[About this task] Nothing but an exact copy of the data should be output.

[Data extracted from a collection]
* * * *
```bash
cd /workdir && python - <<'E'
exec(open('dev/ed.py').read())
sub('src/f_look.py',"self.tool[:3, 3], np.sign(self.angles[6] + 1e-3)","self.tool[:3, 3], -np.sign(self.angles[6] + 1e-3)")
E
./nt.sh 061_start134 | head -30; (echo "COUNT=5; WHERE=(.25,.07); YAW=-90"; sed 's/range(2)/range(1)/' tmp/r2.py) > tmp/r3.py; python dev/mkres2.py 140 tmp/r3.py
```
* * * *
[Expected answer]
```bash
cd /workdir && python - <<'E'
exec(open('dev/ed.py').read())
sub('src/f_look.py',"self.tool[:3, 3], np.sign(self.angles[6] + 1e-3)","self.tool[:3, 3], -np.sign(self.angles[6] + 1e-3)")
E
./nt.sh 061_start134 | head -30; (echo "COUNT=5; WHERE=(.25,.07); YAW=-90"; sed 's/range(2)/range(1)/' tmp/r2.py) > tmp/r3.py; python dev/mkres2.py 140 tmp/r3.py
```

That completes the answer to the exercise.